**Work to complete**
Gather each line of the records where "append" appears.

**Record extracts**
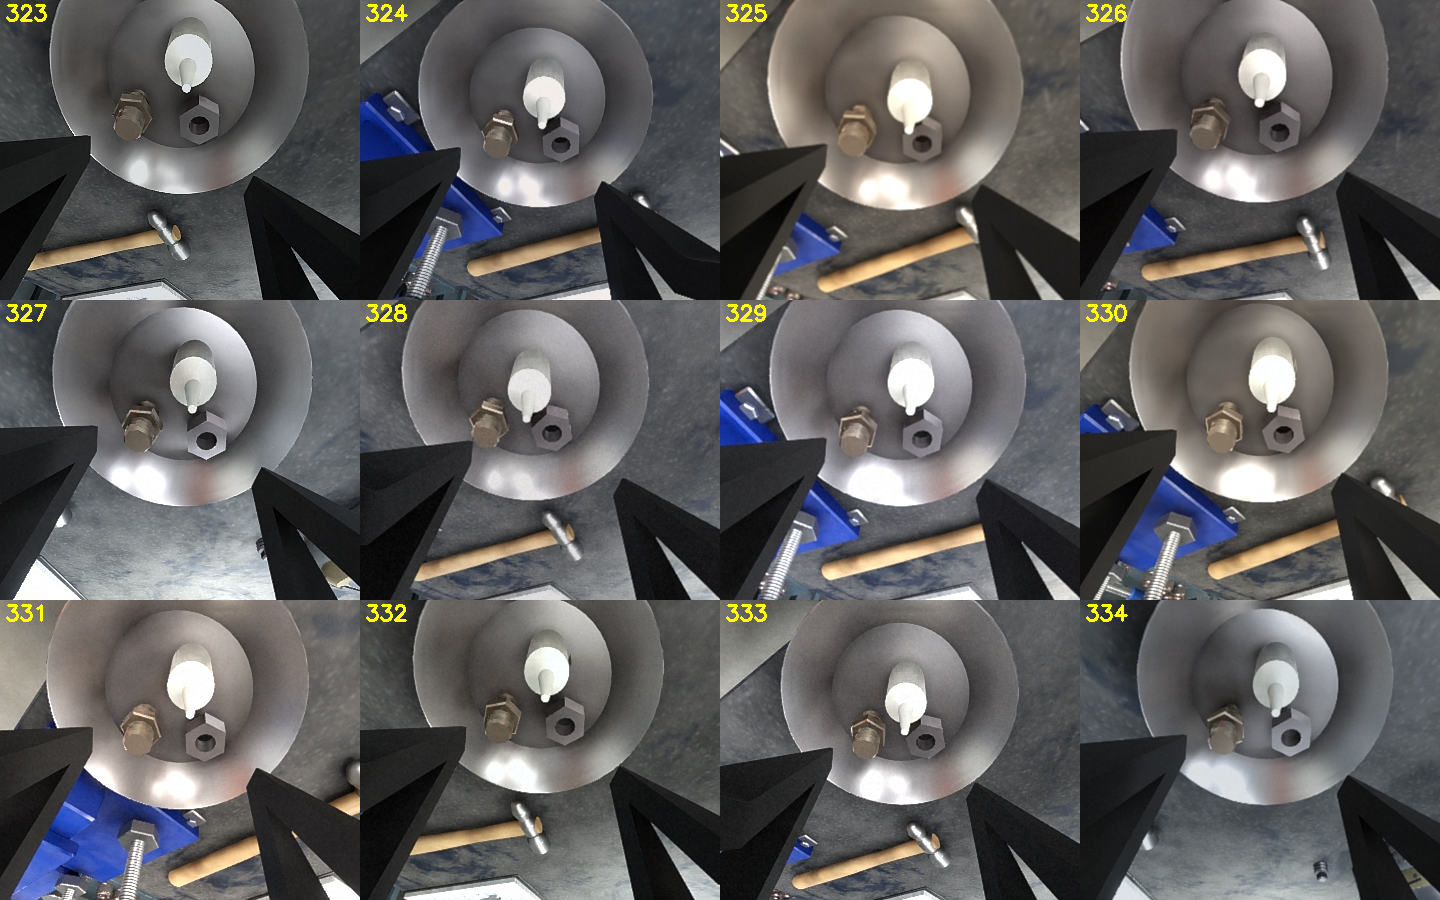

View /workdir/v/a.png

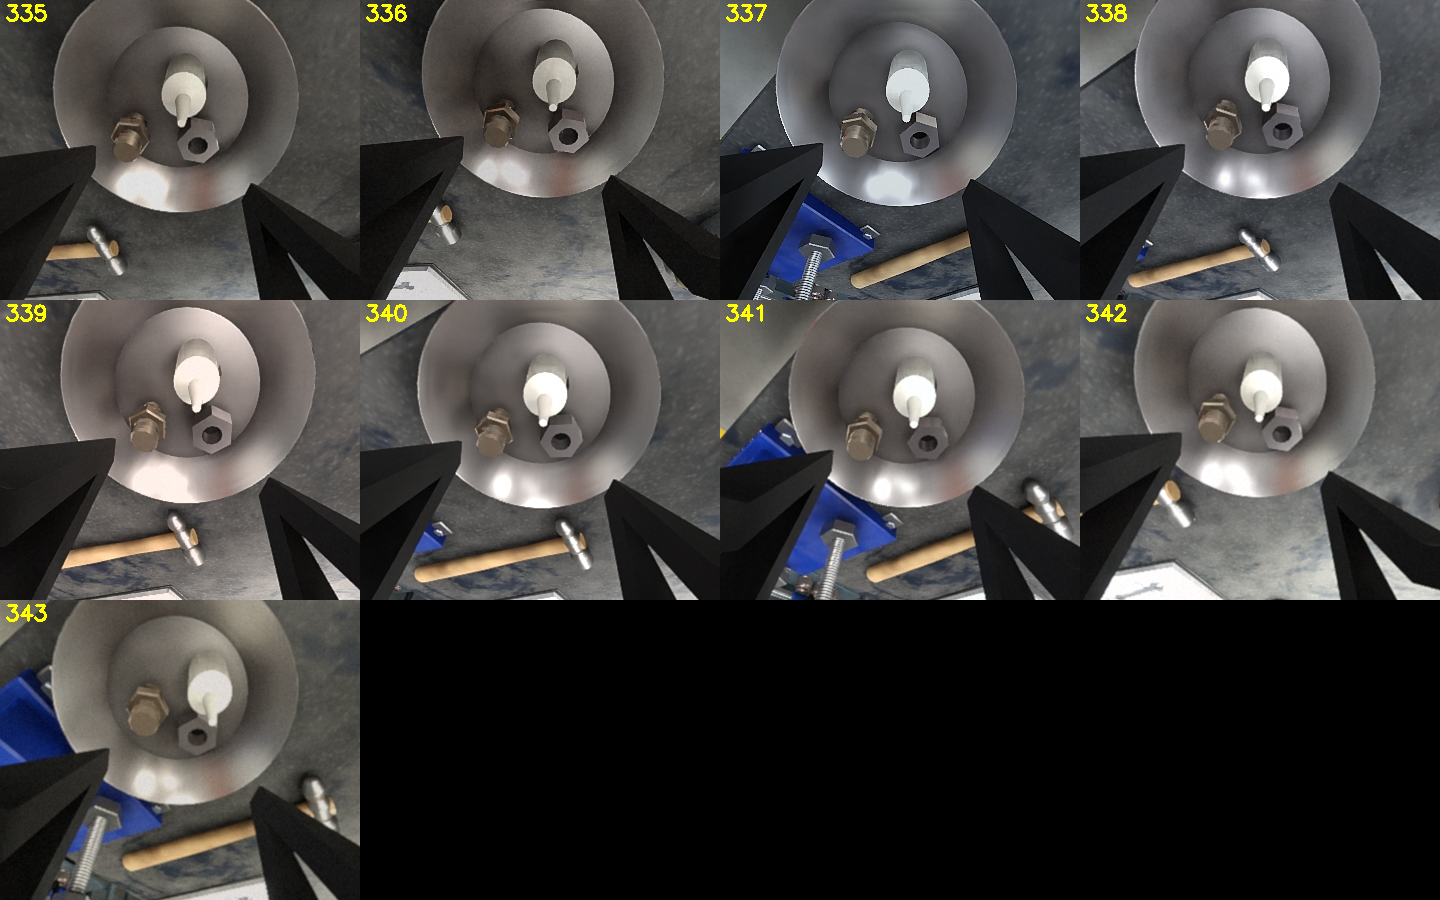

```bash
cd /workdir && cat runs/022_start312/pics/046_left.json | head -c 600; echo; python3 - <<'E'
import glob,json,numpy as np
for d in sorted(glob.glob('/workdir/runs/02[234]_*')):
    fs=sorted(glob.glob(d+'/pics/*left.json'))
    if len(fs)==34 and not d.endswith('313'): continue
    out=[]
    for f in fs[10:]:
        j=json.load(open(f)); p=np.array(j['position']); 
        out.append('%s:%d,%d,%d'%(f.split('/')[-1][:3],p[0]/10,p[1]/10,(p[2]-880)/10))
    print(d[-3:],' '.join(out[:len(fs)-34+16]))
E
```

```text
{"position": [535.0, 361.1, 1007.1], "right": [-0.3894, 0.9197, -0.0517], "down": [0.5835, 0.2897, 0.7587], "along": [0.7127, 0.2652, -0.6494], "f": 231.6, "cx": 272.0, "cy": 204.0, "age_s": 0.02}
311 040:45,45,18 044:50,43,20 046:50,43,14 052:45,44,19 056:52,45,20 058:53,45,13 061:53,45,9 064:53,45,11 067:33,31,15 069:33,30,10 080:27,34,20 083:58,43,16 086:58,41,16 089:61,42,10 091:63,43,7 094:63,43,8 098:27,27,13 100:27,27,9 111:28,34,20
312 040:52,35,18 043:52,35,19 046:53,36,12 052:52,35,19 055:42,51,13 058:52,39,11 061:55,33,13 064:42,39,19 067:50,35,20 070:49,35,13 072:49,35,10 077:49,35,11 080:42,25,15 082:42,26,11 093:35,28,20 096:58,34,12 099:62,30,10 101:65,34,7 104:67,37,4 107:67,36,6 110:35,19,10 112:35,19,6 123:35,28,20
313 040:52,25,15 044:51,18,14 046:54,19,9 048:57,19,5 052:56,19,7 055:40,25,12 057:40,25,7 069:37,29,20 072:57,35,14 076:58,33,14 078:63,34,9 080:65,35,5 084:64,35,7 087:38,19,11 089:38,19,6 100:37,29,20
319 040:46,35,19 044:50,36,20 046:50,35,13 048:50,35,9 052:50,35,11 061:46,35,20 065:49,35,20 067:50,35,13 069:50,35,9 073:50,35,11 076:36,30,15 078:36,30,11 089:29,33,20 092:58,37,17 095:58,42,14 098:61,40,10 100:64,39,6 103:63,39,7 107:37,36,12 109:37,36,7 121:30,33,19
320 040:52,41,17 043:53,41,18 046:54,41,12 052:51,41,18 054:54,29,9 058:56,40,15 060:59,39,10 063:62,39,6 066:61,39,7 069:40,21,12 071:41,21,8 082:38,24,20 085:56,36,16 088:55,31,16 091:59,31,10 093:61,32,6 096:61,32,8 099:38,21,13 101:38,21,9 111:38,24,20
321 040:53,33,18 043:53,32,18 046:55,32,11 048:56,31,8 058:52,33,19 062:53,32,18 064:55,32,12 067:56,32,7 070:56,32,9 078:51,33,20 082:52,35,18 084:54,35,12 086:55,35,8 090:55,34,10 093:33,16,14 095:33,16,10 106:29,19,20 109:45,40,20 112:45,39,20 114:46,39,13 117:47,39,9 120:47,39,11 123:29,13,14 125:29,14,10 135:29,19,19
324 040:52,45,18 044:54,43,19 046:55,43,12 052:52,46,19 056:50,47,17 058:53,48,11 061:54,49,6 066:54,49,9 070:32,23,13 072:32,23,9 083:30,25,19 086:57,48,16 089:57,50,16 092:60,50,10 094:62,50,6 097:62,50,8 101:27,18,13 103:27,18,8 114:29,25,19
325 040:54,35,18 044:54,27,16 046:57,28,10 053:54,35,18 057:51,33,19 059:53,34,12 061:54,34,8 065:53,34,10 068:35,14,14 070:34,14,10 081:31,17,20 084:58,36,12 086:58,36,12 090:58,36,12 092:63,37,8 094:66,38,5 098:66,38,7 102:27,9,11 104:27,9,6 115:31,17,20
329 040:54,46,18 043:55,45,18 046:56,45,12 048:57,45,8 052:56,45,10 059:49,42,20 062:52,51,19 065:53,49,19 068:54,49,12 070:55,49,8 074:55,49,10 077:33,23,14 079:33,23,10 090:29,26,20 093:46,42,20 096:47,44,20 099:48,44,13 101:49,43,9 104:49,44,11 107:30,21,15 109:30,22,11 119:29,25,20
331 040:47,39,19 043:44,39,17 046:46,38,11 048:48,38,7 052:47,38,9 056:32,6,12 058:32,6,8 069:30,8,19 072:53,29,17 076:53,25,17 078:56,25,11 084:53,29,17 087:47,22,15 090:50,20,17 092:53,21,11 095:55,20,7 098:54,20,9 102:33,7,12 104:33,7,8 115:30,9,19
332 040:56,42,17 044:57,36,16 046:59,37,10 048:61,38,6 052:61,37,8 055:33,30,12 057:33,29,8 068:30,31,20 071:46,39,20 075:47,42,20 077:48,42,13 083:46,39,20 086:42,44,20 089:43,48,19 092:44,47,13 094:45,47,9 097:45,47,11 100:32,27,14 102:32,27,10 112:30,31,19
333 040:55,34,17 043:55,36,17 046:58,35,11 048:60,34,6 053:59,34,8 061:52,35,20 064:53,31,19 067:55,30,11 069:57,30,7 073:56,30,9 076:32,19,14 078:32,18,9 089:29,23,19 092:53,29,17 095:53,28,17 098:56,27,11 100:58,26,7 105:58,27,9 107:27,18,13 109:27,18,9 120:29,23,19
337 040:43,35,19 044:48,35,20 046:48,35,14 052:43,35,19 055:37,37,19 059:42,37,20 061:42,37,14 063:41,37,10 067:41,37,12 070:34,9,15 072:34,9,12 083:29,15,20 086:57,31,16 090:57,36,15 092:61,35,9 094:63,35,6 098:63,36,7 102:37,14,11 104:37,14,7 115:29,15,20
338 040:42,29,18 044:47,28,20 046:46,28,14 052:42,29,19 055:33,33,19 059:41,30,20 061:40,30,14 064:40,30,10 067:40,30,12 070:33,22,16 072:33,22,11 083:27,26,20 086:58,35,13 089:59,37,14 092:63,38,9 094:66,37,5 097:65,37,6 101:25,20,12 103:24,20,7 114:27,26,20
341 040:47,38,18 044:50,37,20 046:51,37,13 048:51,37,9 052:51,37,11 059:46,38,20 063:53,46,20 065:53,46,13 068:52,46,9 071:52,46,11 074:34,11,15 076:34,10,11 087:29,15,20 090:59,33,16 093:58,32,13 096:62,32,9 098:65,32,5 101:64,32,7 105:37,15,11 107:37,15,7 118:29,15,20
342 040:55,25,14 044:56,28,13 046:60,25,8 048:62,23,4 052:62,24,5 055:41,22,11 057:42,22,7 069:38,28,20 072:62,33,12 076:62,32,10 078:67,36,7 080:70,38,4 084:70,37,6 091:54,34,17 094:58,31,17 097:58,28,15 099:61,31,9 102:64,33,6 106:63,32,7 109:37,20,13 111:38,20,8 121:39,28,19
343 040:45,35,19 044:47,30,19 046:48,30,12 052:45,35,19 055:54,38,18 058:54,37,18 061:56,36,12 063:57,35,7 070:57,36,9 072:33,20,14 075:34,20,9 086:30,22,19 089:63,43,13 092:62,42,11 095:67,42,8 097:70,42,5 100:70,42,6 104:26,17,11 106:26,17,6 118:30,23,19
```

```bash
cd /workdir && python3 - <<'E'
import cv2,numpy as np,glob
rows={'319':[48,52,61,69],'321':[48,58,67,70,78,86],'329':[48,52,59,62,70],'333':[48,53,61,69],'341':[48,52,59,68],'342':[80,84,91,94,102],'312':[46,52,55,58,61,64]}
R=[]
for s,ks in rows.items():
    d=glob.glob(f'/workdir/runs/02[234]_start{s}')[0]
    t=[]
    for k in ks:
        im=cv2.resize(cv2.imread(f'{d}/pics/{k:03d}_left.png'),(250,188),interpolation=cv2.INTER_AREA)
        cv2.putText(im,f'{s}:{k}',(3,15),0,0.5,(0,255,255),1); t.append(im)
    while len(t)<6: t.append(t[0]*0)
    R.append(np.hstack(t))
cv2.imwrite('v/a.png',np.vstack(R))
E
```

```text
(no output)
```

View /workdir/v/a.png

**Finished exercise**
        out.append('%s:%d,%d,%d'%(f.split('/')[-1][:3],p[0]/10,p[1]/10,(p[2]-880)/10))
        cv2.putText(im,f'{s}:{k}',(3,15),0,0.5,(0,255,255),1); t.append(im)
    while len(t)<6: t.append(t[0]*0)
    R.append(np.hstack(t))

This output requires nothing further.